SEBI has amended the Listing Regulations on October 8, 2020 in relation to (a) asset cover requirements for non-convertible debentures; and (b) documentation to be provided to debenture trustees. Some of the key aspects of these amendments are highlighted below:
1. Asset Cover for NCDs
The SEBI (Listing Obligations and Disclosure Requirements) Regulations, 2015 (Listing Regulations) require entities with listed non-convertible debentures (NCDs) to maintain a 100% asset cover that is sufficient to discharge the principal amount. The Securities and Exchange Board of India (SEBI) has now changed this to provide that such entity may maintain: (a) 100% asset cover; or (b) asset cover as per the terms of the offer document or information memorandum and/or the debenture trust deed, such that it is sufficient to discharge the principal amount at all times for the listed NCDs issued.

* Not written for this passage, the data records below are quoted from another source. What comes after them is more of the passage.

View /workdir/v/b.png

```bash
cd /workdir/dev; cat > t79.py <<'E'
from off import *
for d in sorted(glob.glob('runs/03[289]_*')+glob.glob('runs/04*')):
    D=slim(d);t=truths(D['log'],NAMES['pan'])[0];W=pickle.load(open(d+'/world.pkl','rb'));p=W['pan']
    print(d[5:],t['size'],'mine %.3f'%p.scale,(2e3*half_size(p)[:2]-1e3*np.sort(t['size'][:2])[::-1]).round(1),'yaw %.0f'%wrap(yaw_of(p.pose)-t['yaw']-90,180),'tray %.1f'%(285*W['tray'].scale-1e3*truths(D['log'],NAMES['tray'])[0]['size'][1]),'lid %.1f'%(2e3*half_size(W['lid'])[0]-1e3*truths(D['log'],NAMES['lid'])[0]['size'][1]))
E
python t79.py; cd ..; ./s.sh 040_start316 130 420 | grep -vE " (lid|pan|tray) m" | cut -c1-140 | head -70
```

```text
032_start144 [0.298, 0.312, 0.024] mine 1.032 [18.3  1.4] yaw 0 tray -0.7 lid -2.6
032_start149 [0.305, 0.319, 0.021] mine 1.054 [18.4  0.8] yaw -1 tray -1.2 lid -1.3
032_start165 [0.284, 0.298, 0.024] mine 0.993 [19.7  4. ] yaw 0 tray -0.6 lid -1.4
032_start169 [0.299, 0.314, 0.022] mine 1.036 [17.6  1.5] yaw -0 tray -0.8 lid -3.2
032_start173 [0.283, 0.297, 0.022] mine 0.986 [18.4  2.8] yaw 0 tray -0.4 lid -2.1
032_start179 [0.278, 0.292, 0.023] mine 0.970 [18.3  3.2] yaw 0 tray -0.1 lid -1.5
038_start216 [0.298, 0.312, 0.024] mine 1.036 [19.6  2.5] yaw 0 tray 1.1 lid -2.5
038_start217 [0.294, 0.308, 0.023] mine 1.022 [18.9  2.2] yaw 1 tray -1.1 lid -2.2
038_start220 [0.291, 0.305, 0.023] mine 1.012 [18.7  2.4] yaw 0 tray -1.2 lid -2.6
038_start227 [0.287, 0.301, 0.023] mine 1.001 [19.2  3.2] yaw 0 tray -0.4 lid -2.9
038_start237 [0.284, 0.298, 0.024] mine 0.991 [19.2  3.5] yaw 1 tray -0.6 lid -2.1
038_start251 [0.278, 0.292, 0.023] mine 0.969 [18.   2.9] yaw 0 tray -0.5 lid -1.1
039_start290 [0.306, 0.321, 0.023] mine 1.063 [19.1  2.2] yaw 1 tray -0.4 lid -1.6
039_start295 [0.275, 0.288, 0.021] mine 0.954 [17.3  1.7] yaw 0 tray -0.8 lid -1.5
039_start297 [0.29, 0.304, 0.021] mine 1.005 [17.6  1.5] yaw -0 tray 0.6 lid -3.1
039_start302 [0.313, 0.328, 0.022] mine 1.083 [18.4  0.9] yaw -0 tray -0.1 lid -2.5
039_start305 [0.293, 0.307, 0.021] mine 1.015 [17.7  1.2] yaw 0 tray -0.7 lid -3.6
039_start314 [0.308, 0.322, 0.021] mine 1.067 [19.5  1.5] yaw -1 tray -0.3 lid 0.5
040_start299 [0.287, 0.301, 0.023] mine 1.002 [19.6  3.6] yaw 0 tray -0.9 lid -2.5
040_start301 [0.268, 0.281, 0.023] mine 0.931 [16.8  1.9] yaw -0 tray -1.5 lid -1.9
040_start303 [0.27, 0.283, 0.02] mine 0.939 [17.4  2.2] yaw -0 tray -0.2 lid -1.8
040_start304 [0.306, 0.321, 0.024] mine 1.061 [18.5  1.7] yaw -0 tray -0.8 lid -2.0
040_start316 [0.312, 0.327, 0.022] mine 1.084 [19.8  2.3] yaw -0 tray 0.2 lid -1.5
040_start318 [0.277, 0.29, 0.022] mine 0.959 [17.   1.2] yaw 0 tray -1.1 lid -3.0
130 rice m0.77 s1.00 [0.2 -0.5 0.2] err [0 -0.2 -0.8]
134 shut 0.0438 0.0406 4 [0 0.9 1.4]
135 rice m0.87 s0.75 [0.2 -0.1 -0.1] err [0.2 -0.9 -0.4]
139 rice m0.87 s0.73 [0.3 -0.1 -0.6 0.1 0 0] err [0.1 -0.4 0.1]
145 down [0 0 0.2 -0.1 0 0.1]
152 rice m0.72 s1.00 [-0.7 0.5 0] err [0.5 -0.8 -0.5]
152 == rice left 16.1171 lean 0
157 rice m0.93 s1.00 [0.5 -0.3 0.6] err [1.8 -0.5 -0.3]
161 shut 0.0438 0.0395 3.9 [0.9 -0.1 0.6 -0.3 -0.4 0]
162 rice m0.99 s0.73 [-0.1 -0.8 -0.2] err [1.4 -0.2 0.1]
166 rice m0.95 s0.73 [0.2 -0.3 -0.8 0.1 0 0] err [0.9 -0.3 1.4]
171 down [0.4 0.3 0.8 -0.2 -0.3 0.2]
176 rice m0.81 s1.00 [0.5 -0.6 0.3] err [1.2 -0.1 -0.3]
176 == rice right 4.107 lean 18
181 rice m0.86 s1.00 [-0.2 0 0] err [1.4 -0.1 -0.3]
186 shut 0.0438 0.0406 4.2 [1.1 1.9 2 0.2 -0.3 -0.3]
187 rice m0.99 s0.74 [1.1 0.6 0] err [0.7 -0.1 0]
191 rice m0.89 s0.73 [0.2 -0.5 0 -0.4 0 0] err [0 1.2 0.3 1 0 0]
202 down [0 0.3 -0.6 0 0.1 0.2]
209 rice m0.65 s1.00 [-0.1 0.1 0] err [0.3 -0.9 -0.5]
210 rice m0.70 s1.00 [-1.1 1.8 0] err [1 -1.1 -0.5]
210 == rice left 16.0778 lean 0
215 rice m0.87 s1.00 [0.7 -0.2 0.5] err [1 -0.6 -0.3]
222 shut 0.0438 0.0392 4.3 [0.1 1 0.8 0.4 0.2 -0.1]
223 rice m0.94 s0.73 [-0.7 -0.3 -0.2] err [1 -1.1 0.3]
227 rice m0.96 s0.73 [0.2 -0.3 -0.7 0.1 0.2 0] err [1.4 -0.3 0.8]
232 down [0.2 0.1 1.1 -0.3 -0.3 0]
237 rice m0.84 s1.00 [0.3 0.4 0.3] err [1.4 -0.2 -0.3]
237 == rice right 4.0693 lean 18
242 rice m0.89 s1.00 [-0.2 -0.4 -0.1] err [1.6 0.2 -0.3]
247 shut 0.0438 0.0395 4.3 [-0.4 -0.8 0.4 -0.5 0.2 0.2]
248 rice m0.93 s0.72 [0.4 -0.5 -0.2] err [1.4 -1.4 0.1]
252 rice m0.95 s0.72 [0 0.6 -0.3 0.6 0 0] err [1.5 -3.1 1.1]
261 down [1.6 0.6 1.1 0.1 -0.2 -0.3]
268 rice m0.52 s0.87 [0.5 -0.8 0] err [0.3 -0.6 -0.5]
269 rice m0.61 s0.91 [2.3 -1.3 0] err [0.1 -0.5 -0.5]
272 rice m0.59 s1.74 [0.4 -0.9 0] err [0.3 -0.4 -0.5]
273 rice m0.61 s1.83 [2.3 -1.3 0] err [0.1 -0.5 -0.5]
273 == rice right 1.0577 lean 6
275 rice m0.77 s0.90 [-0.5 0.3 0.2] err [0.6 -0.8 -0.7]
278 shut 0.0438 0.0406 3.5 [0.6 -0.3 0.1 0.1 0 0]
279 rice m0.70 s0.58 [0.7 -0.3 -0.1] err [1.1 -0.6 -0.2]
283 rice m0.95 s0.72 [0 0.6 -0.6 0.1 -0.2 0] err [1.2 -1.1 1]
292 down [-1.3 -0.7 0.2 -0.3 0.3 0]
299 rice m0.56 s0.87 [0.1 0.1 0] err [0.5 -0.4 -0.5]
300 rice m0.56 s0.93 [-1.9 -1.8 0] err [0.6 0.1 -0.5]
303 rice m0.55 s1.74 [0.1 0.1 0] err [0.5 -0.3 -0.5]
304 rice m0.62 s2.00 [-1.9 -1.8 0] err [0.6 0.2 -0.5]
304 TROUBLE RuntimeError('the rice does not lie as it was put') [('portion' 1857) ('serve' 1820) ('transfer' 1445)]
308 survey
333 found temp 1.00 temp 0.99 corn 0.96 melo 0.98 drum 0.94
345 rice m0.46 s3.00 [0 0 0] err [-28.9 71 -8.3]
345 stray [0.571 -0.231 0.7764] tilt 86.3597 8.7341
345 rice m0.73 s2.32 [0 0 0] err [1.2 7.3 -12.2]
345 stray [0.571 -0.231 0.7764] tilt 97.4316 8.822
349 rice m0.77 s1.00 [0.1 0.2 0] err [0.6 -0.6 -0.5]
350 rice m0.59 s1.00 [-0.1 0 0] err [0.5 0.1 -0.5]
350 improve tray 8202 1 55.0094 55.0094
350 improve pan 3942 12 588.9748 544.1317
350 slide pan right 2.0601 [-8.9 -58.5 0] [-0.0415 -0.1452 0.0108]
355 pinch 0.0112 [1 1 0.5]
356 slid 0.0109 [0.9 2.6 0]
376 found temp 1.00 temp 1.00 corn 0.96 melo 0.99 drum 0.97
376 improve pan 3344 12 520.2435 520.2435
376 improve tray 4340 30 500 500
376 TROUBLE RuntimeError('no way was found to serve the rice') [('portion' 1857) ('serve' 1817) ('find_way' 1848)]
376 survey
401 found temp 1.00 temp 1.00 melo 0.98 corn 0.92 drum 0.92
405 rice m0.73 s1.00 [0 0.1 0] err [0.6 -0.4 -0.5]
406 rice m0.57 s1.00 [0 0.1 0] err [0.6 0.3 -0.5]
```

Such minimum asset cover requirement is now also applicable to unsecured debt securities issued by financial sector entities for meeting capital requirements (as specified by their respective regulators).
2. Documents and Intimations to Debenture Trustees
Entities which have issued listed NCDs are now required to intimate the debenture trustee about all covenants of the issue (including side letters, accelerated payment clauses etc.).
Earlier, entities with listed NCDs were required to provide the debenture trustee with a half-yearly certificate, regarding compliance with the asset cover requirement, from a practicing company secretary or a practicing chartered accountant. This certificate is now required from the statutory auditor and has been extended to cover compliance with all covenants related to the issue.
Additionally, entities with listed NCDs which are banks or non-banking financial companies registered with the Reserve Bank of India are now also required to comply with this requirement.
Way Forward
• Entities with listed NCDs should take note of the amendments pertaining to maintenance of asset cover and additional obligations towards the debenture trustee.
• SEBI has taken away exemptions to financial sector entities and such entities are now subject to a higher level of compliance, perhaps to increase accountability and bring in more transparency in the dealings of financial sector entities.
• SEBI has also left some questions unanswered by its recent amendments on the certifications by the statutory auditor in relation to compliance by the listed entity with all covenants relating to the issue. Statutory auditors do not issue, and perhaps may not be competent to issue, certificates on secretarial and procedural matters which are outside the realm of accounting and taxation, and it remains to be seen whether SEBI will supplement these changes with any further clarifications.
• This measure is also likely to increase costs for issuers as they would be required to engage statutory auditors on a half-yearly basis to comply with these requirements, in addition to engaging them for their annual audit requirements.